The November 2003 Special Bulletin IV, HIPAA Code Conversions, incorrectly states the service limitation for CBS group services as 8 hours per day. The correct service limitation for CBS group service is 2Ύ consecutive hours, as indicated in the service records manual published by the Division of Mental Health, Developmental Disabilities, and Substance Abuse Services. If more than 2Ύ consecutive hours of a group service is provided, it should be billed as day treatment.

Carol Robertson, Behavioral Health Services
DMA, 919-857-4020


Attention: Community Alternatives Program Providers

Recipient Eligibility Response System Update

As a result of the implementation of population group payer (POP) codes for recipients enrolled in the Community Alternatives Program (CAP), the 271 Eligibility Response transaction was updated effective January 1, 2004.

In addition to the 3-digit Medicaid Program Code, the 271 Eligibility Response returns the appropriate POP code for the requested recipient, if they are eligible for a POP group on the requested dates of service.
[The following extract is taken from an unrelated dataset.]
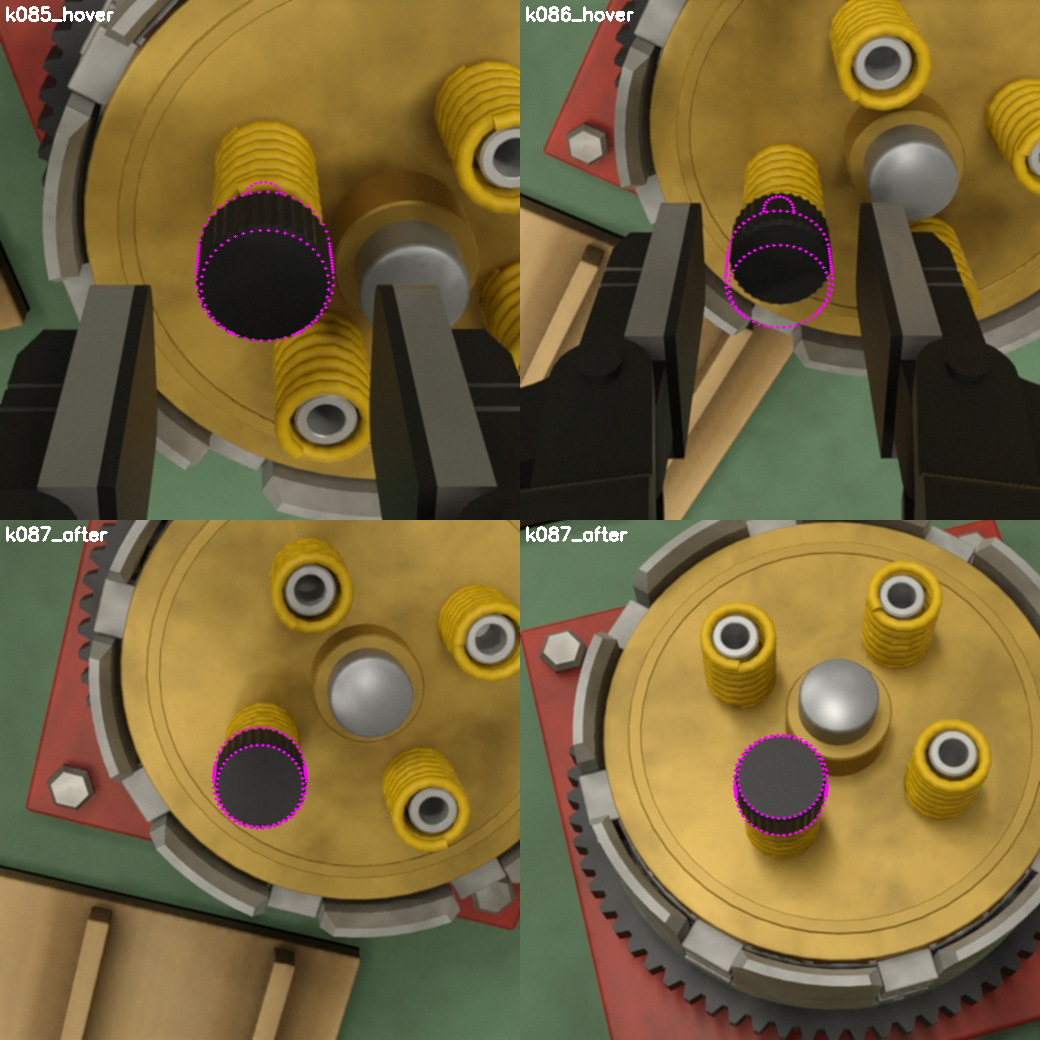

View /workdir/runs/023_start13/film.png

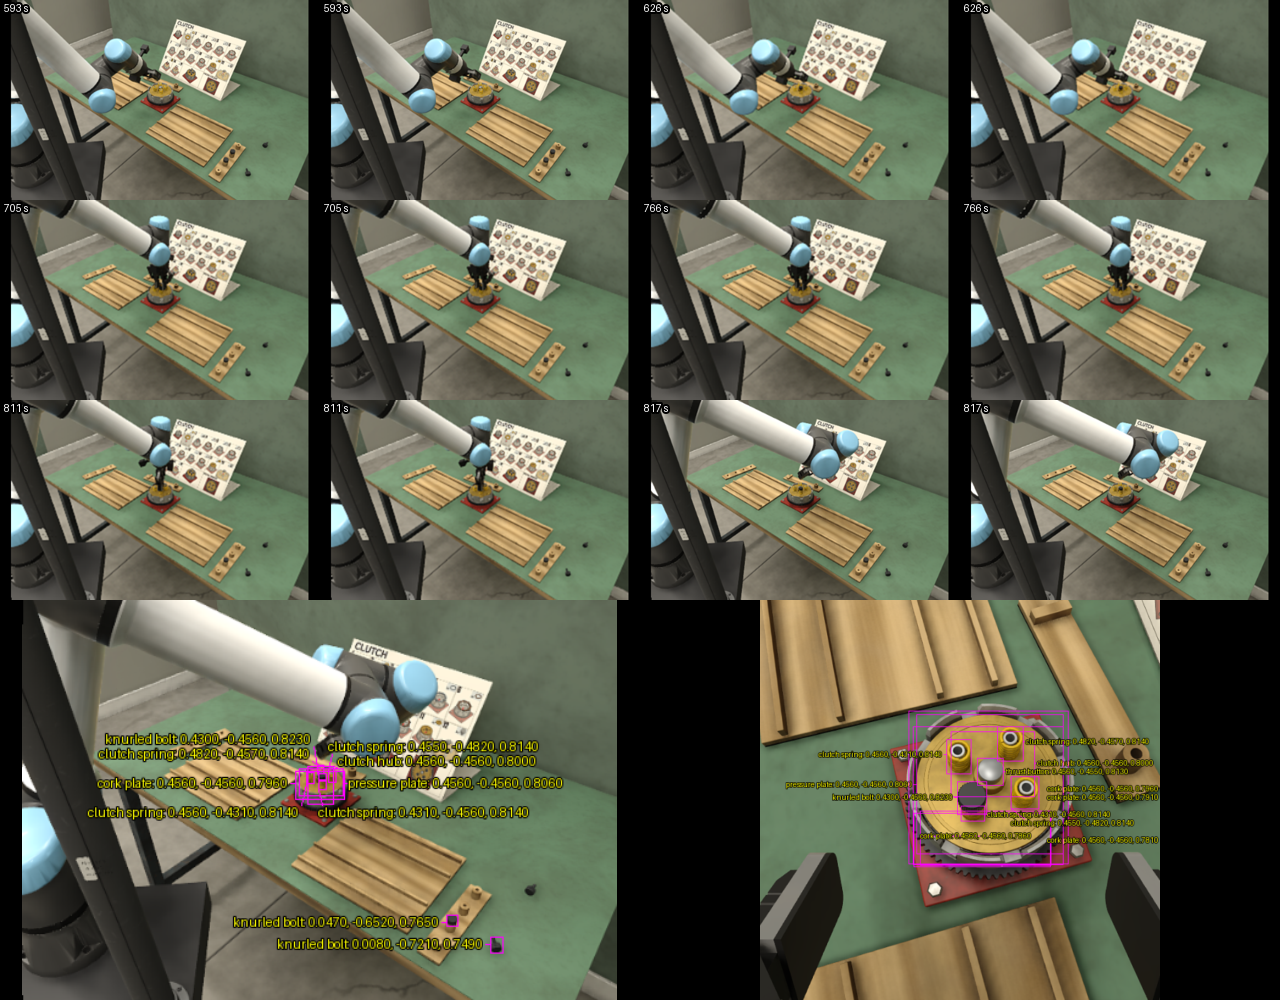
This information is located in the Subscriber Eligibility or Benefit Information loop (2210C), in the SUBSCRIBER ELIGIBILITY OR BENEFIT INFORMATION (EB) segment, in the plan coverage description field (EB05), and the message text field (MSG01).

For information on this transaction, please refer to the June 2003 Special Bulletin II, HIPAA Update.

EDS, 1-800-688-6696 or 919-851-8888


Attention: All Providers

Medical Coverage Policies

The following new or amended medical coverage policies are now available on DMA’s website at http://www.ncdhhs.gov/dma/mp/index.htm:

These policies supersede previously published policies and procedures. Providers may contact EDS at 1-800-688-6696 or 919-851-8888 with billing questions.

Darlene Creech, Medical Policy Section
DMA, 919-857-4020


Attention: All Providers Performing Laboratory Services

Clinical Laboratory Improvements Amendment

Providers must enter the complete Clinical Laboratory Improvements Amendment (CLIA) certification number for the laboratory performing the service on the CMS-1500 claim form. The complete CLIA number is 10 characters in length with the third character an alpha and the other nine characters numeric (example: 34D1000000). Claims without the complete CLIA number will deny.

Where the CLIA number is entered on the claim depends on how the claim is filed.

EDS, 1-800-688-6696 or 919-851-8888


Attention: All Providers Performing Laboratory Services

Clinical Laboratory Improvements Amendment Certification Number Requirements

Effective June 1, 1998, the Clinical Laboratory Improvements Amendment (CLIA) requires that any provider performing laboratory tests have a CLIA certificate in order to receive reimbursement from federal programs. Providers must have their CLIA certificate number on file with the N.C. Medicaid program. The Division of Facility Services issues a CLIA certificate for each laboratory location. Providers with multiple locations must submit the certificate issued for the site where the lab services are rendered. Failure to have a CLIA number on file will result in denied claims. Return a completed form and a copy of your CLIA certificate to:

EDS
Provider Enrollment Unit
PO Box 300009
Raleigh, NC 27622

EDS, 1-800-688-6696 or 919-851-8888

CLIA Certification Information form


Attention: All Dental Providers

Conversion from CPT to CDT-4 Codes for Dental Services

To assure compliance with the Health Insurance Portability and Accountability Act (HIPAA) of 1996, the Medicaid program will no longer be able to accept dental claims with Current Procedural Terminology (CPT) codes filed on the American Dental Association (ADA) claim form. Federal regulations recognize only the Current Dental Terminology (CDT) code set published by the ADA as being HIPAA-compliant for dental claims. As a result, Medicaid is making the following changes to the dental program to assure continued coverage for the small percentage of oral health services that typically have been billed as covered CPT codes in any given year.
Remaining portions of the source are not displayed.